The upside to this left brain dominance is that with all of these people thinking with the heart, the pain will be even greater causing the fall to eventually be even harder.

This bubble IS actually "unlike any other". How often did you hear people talk about the NASDAQ bubble before it popped? This bubble is now mainstream conversation. Because of that it will not follow a natural correction cycle.

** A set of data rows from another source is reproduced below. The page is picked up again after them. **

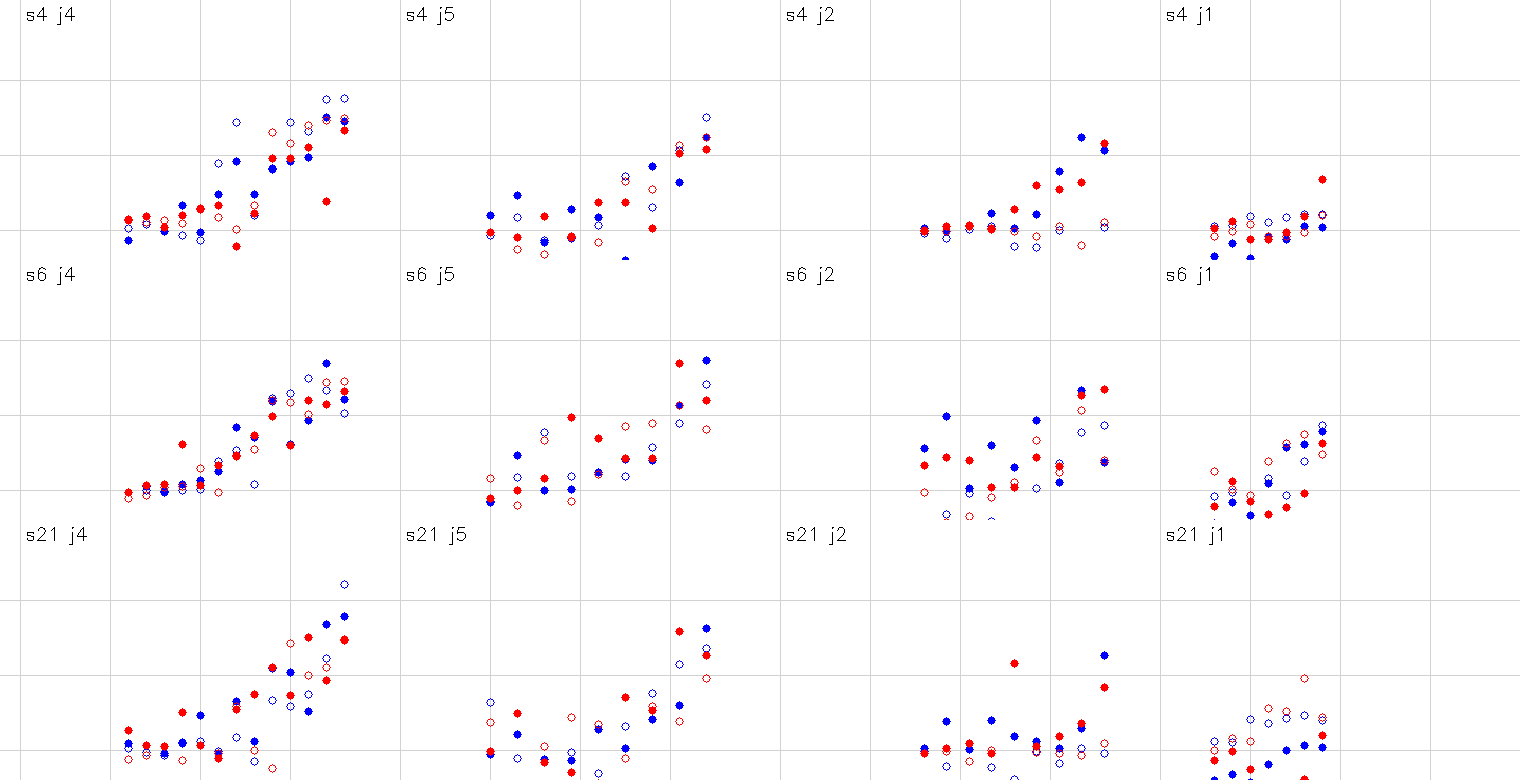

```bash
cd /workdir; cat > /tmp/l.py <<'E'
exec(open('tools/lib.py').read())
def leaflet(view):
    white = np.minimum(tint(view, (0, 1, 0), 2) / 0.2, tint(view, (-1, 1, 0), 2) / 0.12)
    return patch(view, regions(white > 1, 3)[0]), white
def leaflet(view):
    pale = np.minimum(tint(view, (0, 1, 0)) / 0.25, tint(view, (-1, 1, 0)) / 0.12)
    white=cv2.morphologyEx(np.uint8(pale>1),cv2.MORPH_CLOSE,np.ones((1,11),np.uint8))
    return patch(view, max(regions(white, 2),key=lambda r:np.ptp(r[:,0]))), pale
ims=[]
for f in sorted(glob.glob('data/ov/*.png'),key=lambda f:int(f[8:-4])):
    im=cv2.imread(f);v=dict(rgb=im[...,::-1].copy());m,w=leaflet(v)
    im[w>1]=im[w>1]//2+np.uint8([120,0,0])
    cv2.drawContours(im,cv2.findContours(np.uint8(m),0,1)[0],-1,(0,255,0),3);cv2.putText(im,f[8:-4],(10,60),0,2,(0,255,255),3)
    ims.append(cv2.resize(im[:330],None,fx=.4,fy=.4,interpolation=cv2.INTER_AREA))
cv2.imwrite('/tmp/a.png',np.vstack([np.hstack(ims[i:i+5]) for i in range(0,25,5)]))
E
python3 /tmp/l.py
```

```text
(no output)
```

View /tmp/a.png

Prepare for a long, windy, slow trail that emotionally picks up steam to its eventual double black diamond slope. People in this area will be hopping onto the trail the entire way even if they can see the cliff in front of them.

Eleua said...

Pepedaniels,

Great observation. FYI, Boeing is so passe' these days. Today's rain-soaked bubbleonians think it is Microsoft, tech, finance, and our own smugness that will save us. Somehow, being able to view water and mountains on a clear day, while choking in traffic will pay the mortgage. It's as if they think views pay cash dividends.

I can think of no uglier place then New York/Newark, yet it is one of the priciest areas of the nation.

One of my favorite proverbs is:

"Pride proceeds destruction, and a haughty man goes before a fall.

It's as if Solomon had Seattle in mind.

Anonymous said...

I'm curious on people's thoughts regarding political constraints on our market supply such as getting on application through the system or available buildable land due to growth policies. I am sure both sides to the issue have some thoughts, but after reading all of the posts, very little was said about both.